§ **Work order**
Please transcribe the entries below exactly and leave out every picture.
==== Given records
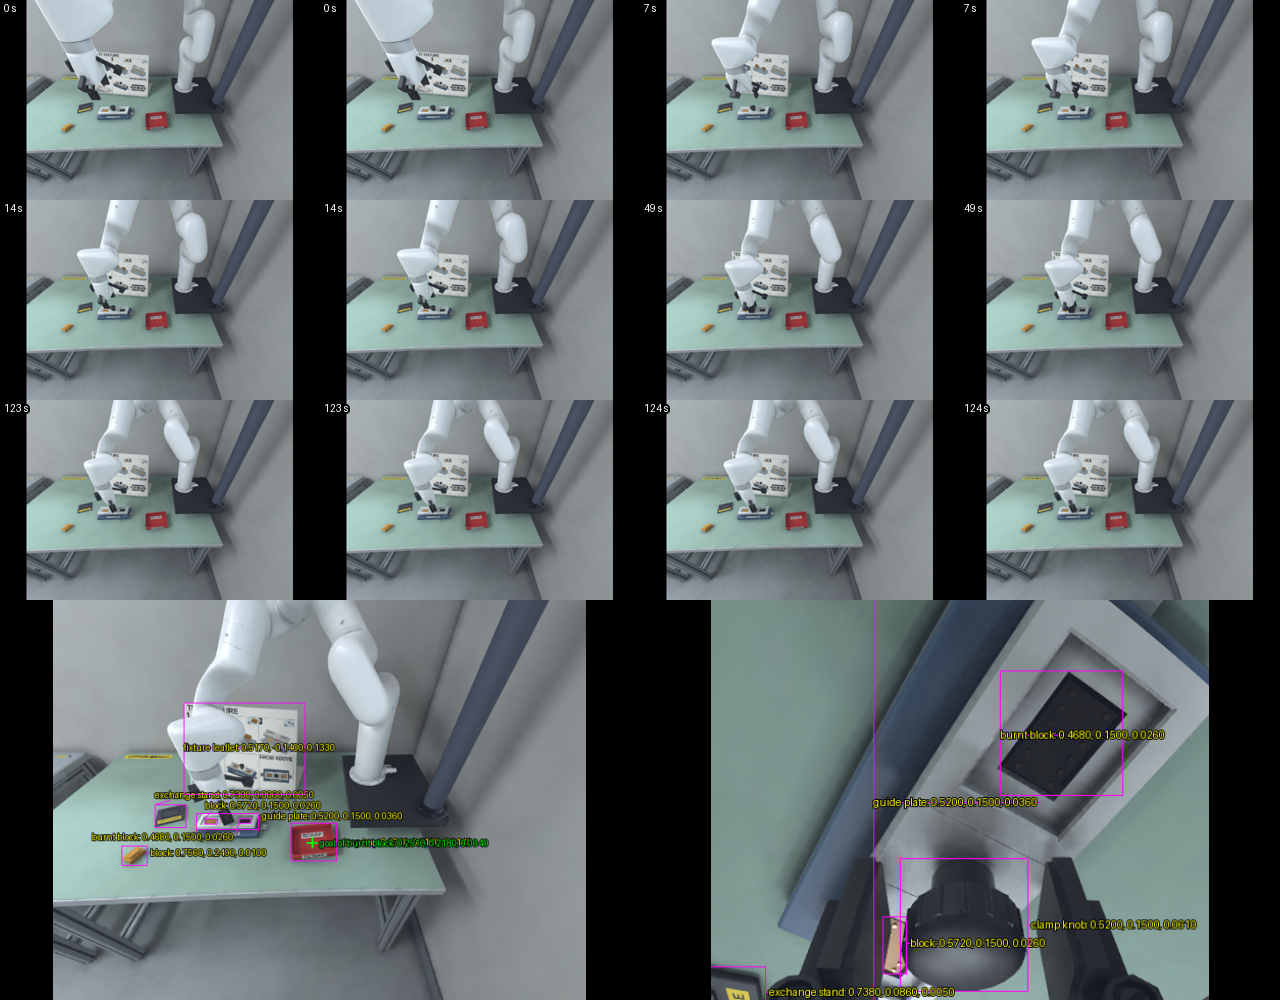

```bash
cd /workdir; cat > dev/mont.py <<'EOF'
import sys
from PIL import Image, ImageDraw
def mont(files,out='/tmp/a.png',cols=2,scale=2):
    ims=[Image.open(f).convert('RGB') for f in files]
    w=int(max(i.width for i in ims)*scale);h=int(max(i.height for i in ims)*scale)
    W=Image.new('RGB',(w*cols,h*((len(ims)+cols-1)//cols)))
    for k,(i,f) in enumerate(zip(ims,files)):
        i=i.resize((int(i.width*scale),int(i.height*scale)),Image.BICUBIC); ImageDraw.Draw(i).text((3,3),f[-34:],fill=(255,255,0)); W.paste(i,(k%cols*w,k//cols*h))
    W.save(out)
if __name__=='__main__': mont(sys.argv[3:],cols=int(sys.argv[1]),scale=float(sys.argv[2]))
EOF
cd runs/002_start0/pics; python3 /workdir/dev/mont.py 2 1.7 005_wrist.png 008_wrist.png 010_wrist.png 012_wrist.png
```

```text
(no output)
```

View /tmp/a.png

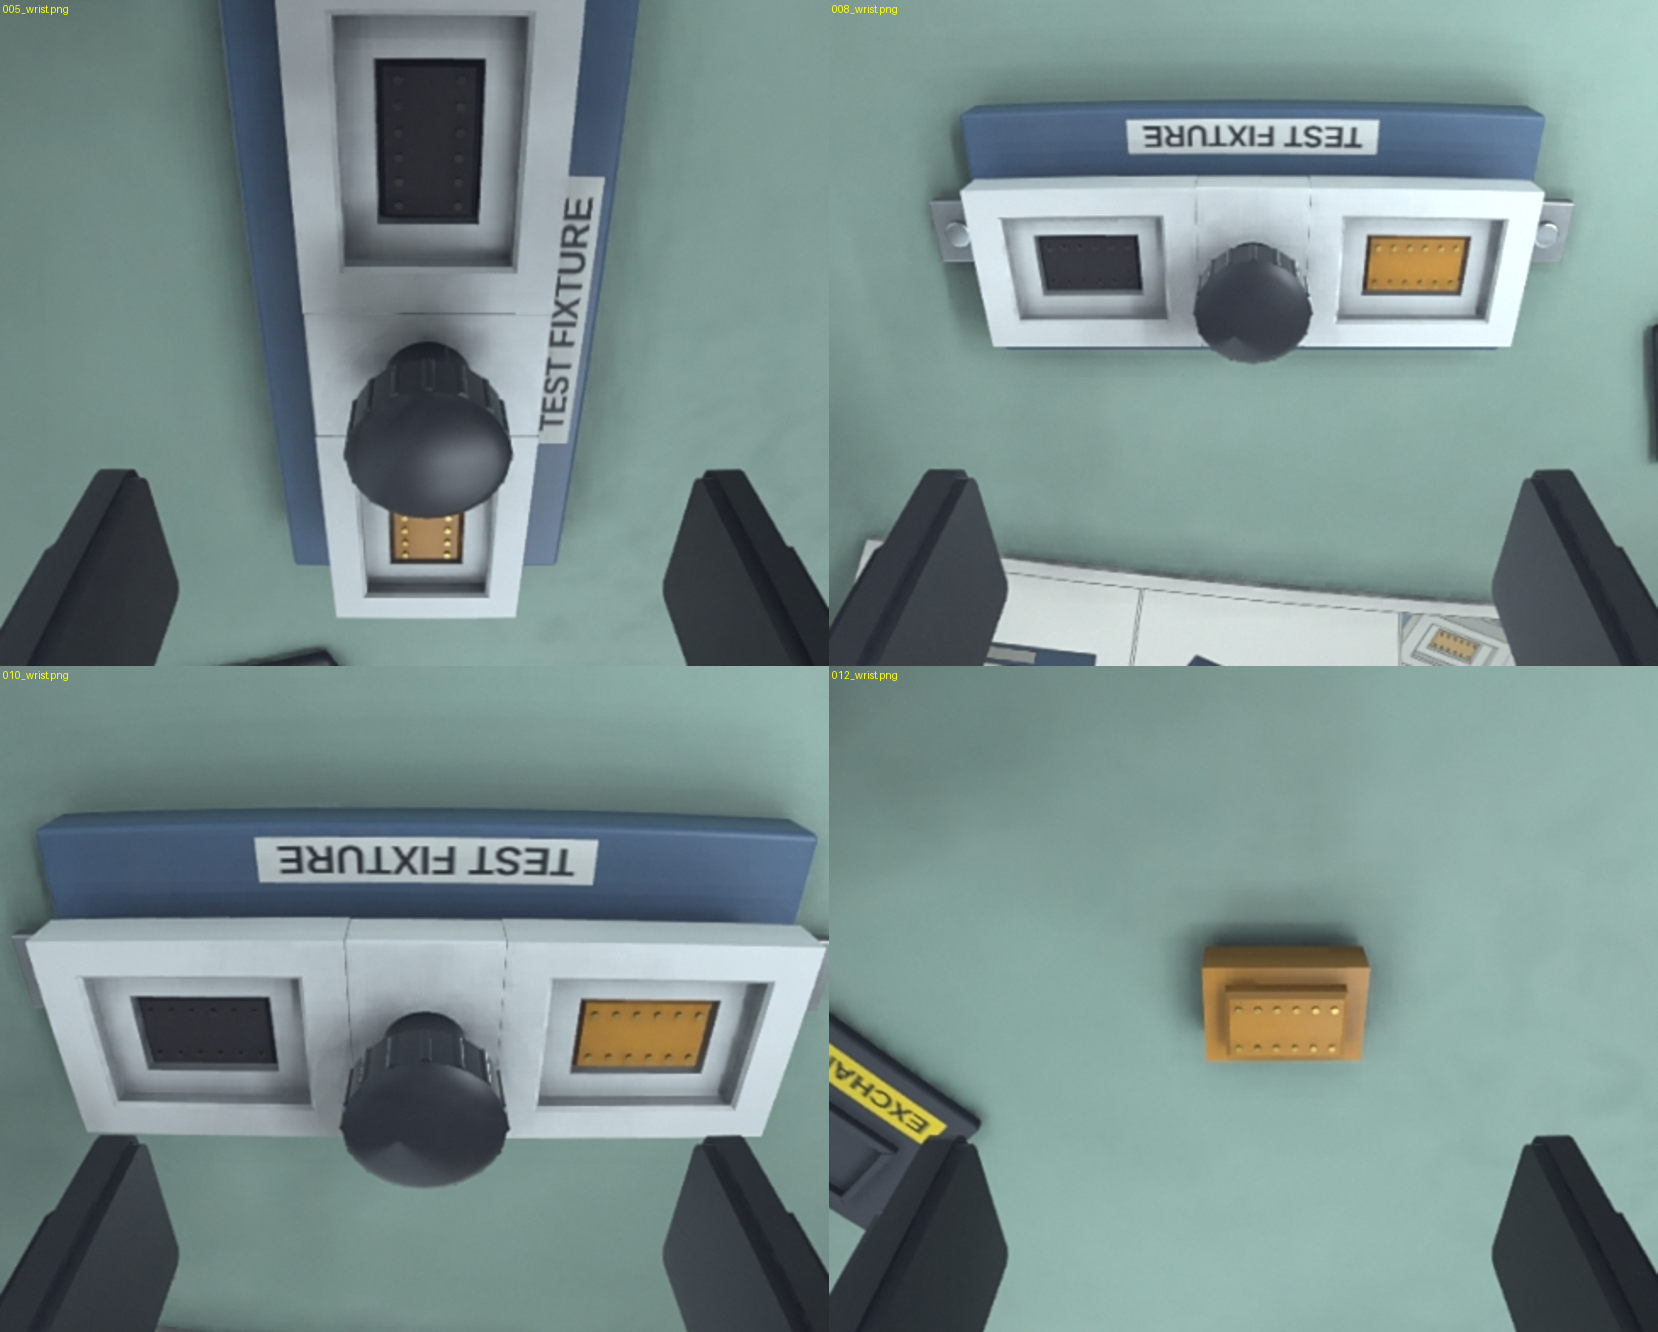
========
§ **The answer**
```bash
cd /workdir; cat > dev/mont.py <<'EOF'
import sys
from PIL import Image, ImageDraw
def mont(files,out='/tmp/a.png',cols=2,scale=2):
    ims=[Image.open(f).convert('RGB') for f in files]
    w=int(max(i.width for i in ims)*scale);h=int(max(i.height for i in ims)*scale)
    W=Image.new('RGB',(w*cols,h*((len(ims)+cols-1)//cols)))
    for k,(i,f) in enumerate(zip(ims,files)):
        i=i.resize((int(i.width*scale),int(i.height*scale)),Image.BICUBIC); ImageDraw.Draw(i).text((3,3),f[-34:],fill=(255,255,0)); W.paste(i,(k%cols*w,k//cols*h))
    W.save(out)
if __name__=='__main__': mont(sys.argv[3:],cols=int(sys.argv[1]),scale=float(sys.argv[2]))
EOF
cd runs/002_start0/pics; python3 /workdir/dev/mont.py 2 1.7 005_wrist.png 008_wrist.png 010_wrist.png 012_wrist.png
```

```text
(no output)
```

View /tmp/a.png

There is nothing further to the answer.